Question

A point moves with constant acceleration and ${v_1}$, ${v_2}$ and ${v_3}$ denoted the average velocities in the three successive intervals ${t_1}$, ${t_2}$, and ${t_3}$ of time. Which of the following relations is correct?
(A) $\dfrac{{{v_1} - {v_2}}}{{{v_2} - {v_3}}} = \dfrac{{{t_1} - {t_2}}}{{{t_2} + {t_3}}}$
(B) $\dfrac{{{v_1} - {v_2}}}{{{v_2} - {v_3}}} = \dfrac{{{t_1} - {t_2}}}{{{t_1} - {t_3}}}$
(C) $\dfrac{{{v_1} - {v_2}}}{{{v_2} - {v_3}}} = \dfrac{{{t_1} - {t_2}}}{{{t_2} - {t_3}}}$
(D) $\dfrac{{{v_1} - {v_2}}}{{{v_2} - {v_3}}} = \dfrac{{{t_1} + {t_2}}}{{{t_2} + {t_3}}}$

Answer 1

Since the acceleration is constant, the average acceleration from first interval to second interval, and from second interval to third interval are equal. Average acceleration can also be written as initial minus final velocity as long as the time is also initial minus final time.

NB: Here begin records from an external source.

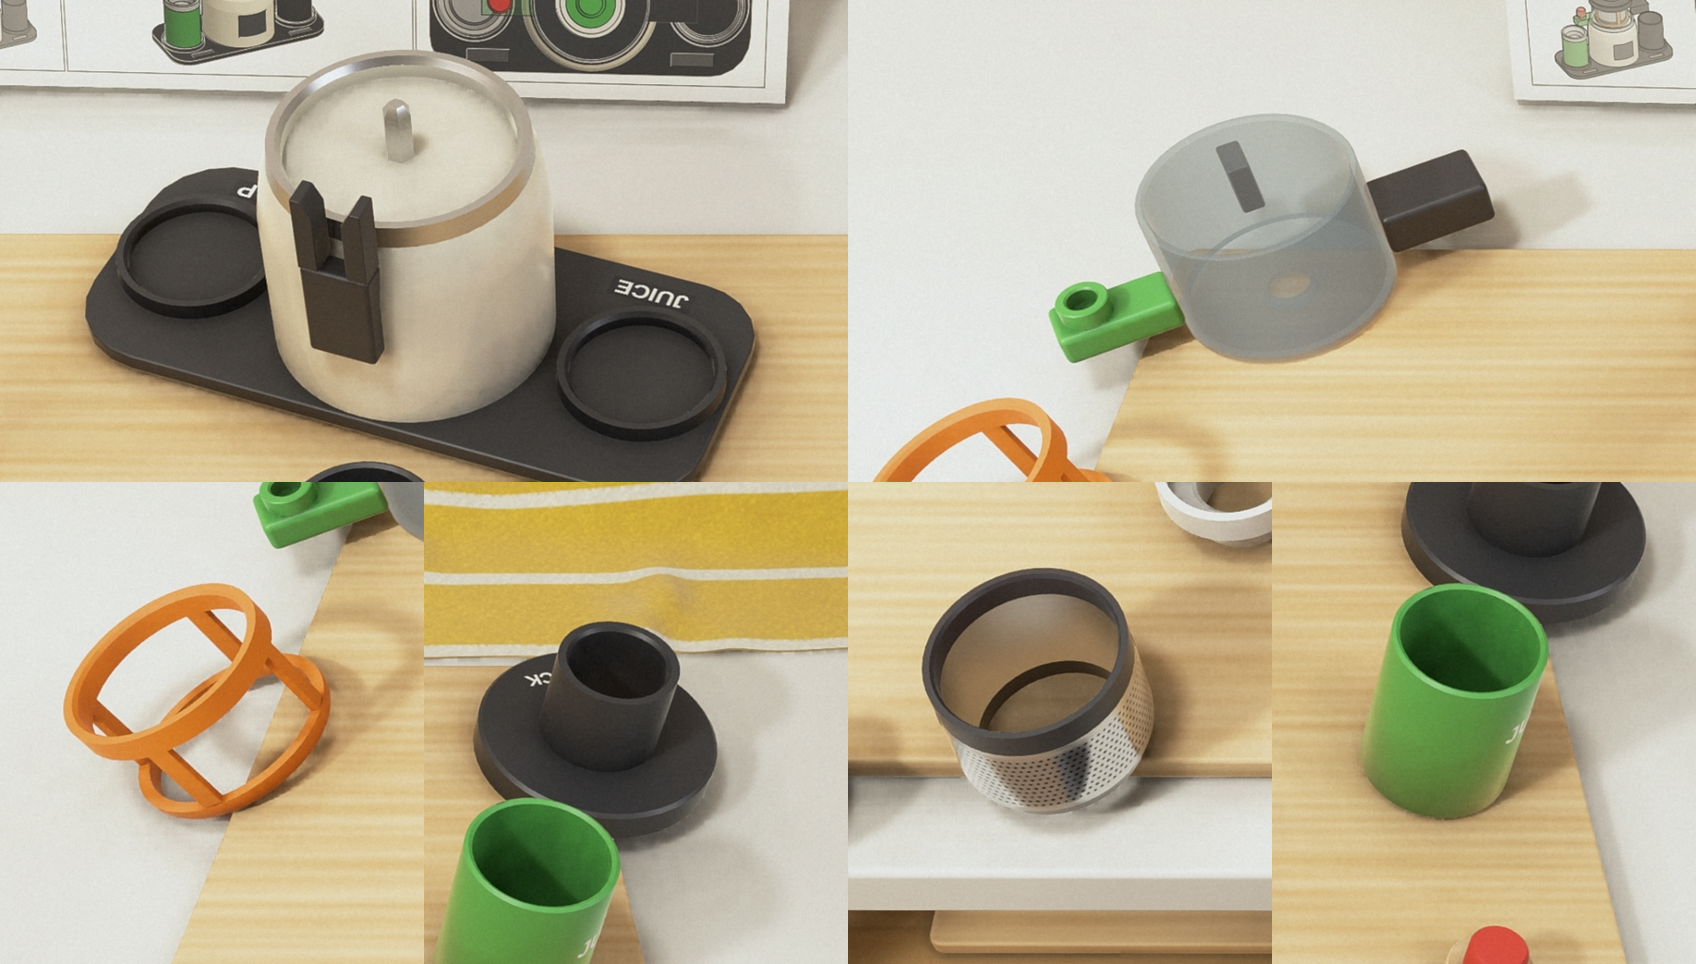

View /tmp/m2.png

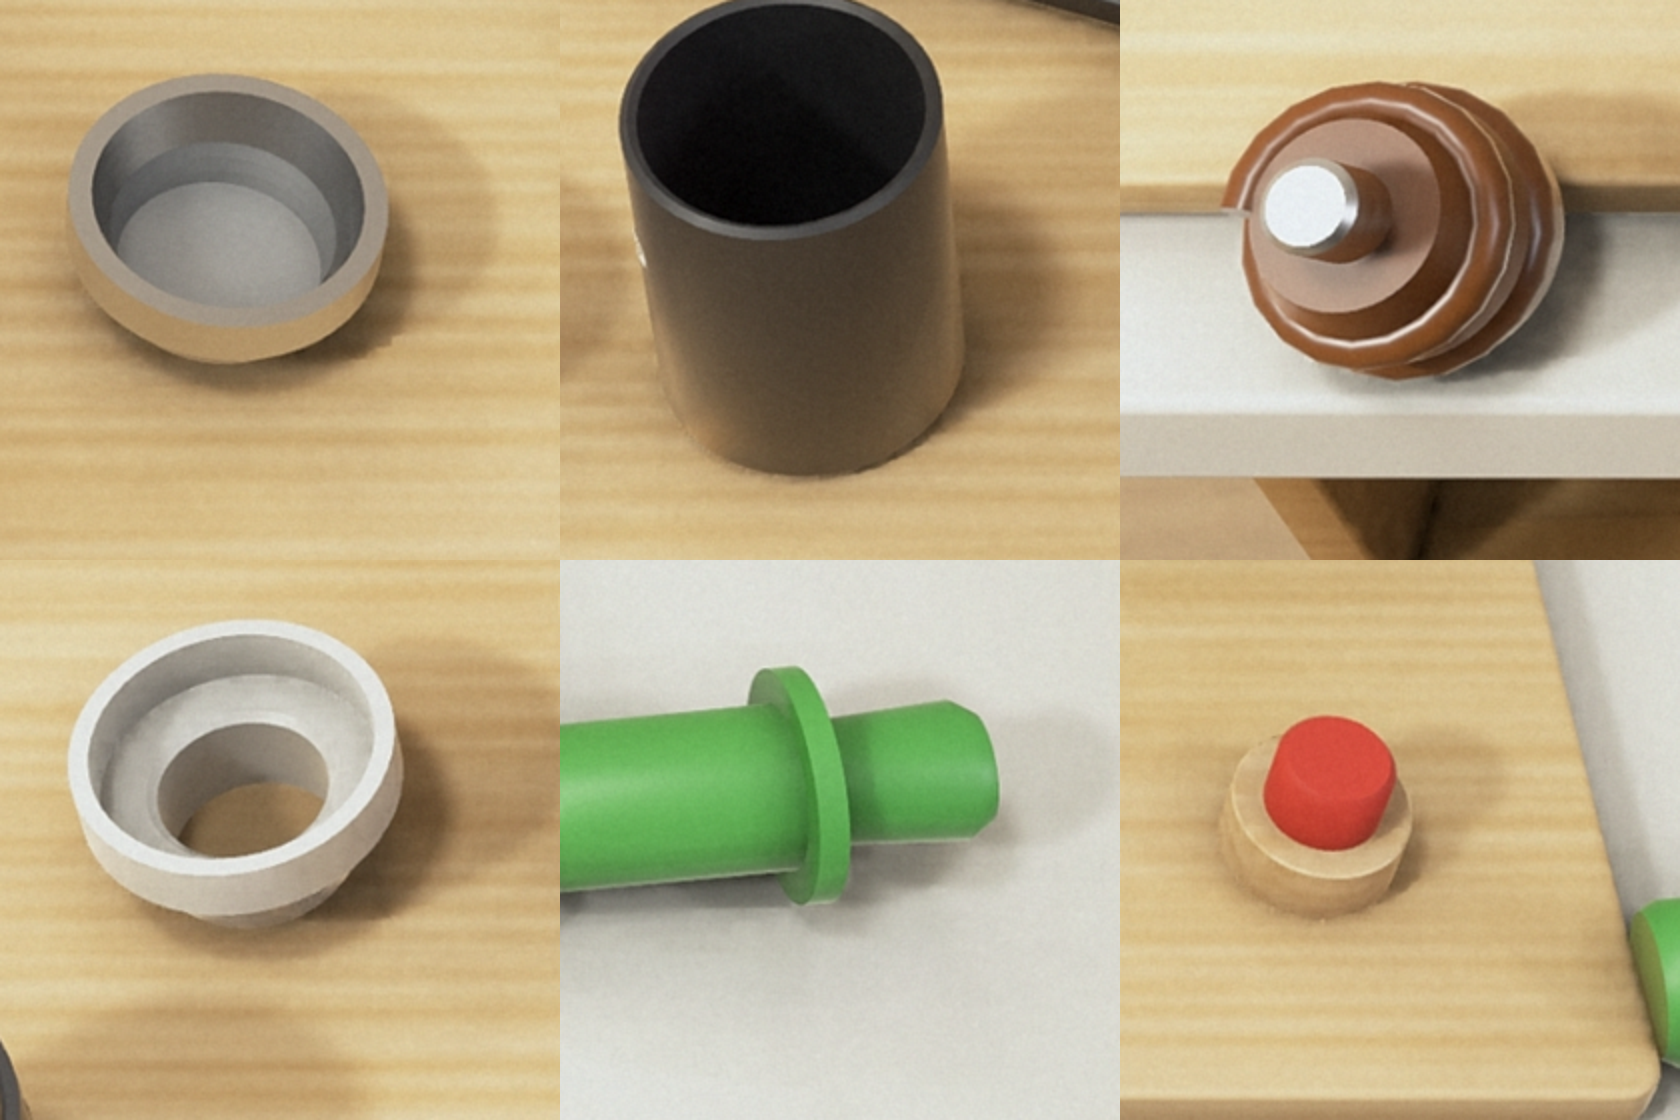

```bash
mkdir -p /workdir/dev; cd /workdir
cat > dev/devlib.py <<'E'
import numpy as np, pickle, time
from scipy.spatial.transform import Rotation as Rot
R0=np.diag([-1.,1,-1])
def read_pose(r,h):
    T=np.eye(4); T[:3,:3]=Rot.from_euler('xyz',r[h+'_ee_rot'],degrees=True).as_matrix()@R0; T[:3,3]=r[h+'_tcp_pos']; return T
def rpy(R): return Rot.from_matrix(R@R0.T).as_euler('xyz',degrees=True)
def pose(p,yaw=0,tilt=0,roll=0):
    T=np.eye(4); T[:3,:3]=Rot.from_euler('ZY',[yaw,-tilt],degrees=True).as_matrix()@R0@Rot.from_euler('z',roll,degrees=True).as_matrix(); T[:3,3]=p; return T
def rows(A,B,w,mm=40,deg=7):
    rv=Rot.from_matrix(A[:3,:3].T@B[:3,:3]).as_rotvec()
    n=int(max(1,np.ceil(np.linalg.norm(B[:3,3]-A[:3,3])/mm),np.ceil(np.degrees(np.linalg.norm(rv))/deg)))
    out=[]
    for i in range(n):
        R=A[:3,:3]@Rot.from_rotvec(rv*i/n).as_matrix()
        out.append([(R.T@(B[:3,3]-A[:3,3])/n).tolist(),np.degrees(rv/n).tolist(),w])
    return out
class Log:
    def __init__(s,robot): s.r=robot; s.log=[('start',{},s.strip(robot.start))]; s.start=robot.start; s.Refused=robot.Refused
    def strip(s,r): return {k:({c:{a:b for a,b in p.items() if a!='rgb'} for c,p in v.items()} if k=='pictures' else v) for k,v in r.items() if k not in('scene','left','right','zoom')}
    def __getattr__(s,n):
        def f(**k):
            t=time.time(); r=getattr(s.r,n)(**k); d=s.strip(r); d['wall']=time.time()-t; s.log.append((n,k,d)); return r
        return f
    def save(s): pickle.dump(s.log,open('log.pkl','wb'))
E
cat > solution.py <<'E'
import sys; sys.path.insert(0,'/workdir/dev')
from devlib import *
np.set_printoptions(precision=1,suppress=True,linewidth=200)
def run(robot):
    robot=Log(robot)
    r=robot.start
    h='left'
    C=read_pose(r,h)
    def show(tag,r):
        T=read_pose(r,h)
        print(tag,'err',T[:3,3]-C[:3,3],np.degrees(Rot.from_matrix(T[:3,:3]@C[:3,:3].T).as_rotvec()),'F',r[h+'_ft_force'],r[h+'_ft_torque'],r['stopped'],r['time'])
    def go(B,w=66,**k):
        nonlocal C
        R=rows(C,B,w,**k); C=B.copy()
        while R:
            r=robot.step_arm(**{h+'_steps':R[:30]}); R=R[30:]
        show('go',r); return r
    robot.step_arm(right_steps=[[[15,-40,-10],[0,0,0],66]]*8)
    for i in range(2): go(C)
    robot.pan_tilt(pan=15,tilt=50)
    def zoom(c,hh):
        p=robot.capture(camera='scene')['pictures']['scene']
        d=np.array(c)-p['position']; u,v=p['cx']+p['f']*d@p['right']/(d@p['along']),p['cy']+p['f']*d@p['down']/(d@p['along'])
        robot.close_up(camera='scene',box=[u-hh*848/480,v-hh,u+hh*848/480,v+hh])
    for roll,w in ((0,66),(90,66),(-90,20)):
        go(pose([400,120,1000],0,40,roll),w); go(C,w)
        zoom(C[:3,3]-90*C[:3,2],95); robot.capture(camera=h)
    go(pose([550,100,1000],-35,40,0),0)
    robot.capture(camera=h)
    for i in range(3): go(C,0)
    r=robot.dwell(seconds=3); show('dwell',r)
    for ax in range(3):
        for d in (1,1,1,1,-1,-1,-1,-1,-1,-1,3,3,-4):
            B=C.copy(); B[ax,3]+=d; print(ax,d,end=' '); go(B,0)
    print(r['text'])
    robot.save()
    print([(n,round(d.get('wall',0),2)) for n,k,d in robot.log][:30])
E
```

Formula used: In this solution we will be using the following formula;
$a = \dfrac{{{v_f} - {v_i}}}{{{t_f} - {t_i}}}$ where $a$ is the acceleration of a body, ${v_f}$ is the final velocity, ${v_i}$ is the initial velocity, ${t_f}$ is time at final velocity, and ${t_i}$ is the time as initial velocity.

Complete step by step answer
A point is said to move with constant acceleration, during such acceleration, it possess velocity ${v_1}$ at time ${t_1}$, velocity ${v_2}$ at time ${t_2}$, and ${v_3}$ at time ${t_3}$.
Now acceleration between ${v_1}$ and ${v_2}$ will be given as
$a = \dfrac{{{v_f} - {v_i}}}{{{t_f} - {t_i}}} = \dfrac{{{v_2} - {v_1}}}{{{t_2} - {t_1}}}$ ( making ${v_2}$ as the final velocity) where ${v_f}$ is the final velocity, ${v_i}$ is the initial velocity, ${t_f}$ is time at final velocity, and ${t_i}$ is the time as initial velocity
Now, we can multiply both numerator and denominator as -1, hence
${a_{12}} = \dfrac{{ - \left( {{v_2} - {v_1}} \right)}}{{ - \left( {{t_2} - {t_1}} \right)}} = \dfrac{{{v_1} - {v_2}}}{{{t_1} - {t_2}}}$
Similarly for acceleration between ${v_2}$ and ${v_3}$, it can be written as
${a_{23}} = \dfrac{{ - \left( {{v_3} - {v_2}} \right)}}{{ - \left( {{t_3} - {t_2}} \right)}} = \dfrac{{{v_2} - {v_3}}}{{{t_2} - {t_3}}}$
Now, since the acceleration is said to be constant, the first acceleration and the second acceleration are hence equal, thus
${a_{12}} = {a_{23}}$
$\Rightarrow \dfrac{{{v_1} - {v_2}}}{{{t_1} - {t_2}}} = \dfrac{{{v_2} - {v_3}}}{{{t_2} - {t_3}}}$
By multiplying both sides by ${t_1} - {t_2}$ and dividing both sides by ${v_2} - {v_3}$, we have that
$\dfrac{{{v_1} - {v_2}}}{{{v_2} - {v_3}}} = \dfrac{{{t_1} - {t_2}}}{{{t_2} - {t_3}}}$
Hence, the correct option is C.

Note
For clarity, we need to note that the use of initial velocity minus final velocity (which was obtained from multiplying both sides by -1) in the actual sense works when only the magnitude of the acceleration is considered.
This is because, since velocity is a vector and time is a scalar, the direction of the change in velocity gets reversed, and this is not counterbalanced by any change in direction of time. However to balance it we make changes in time negative, like saying $10:00 - 10:30 = - 30\min$. The equation in general is just a mathematical equivalence, and not a physical reality.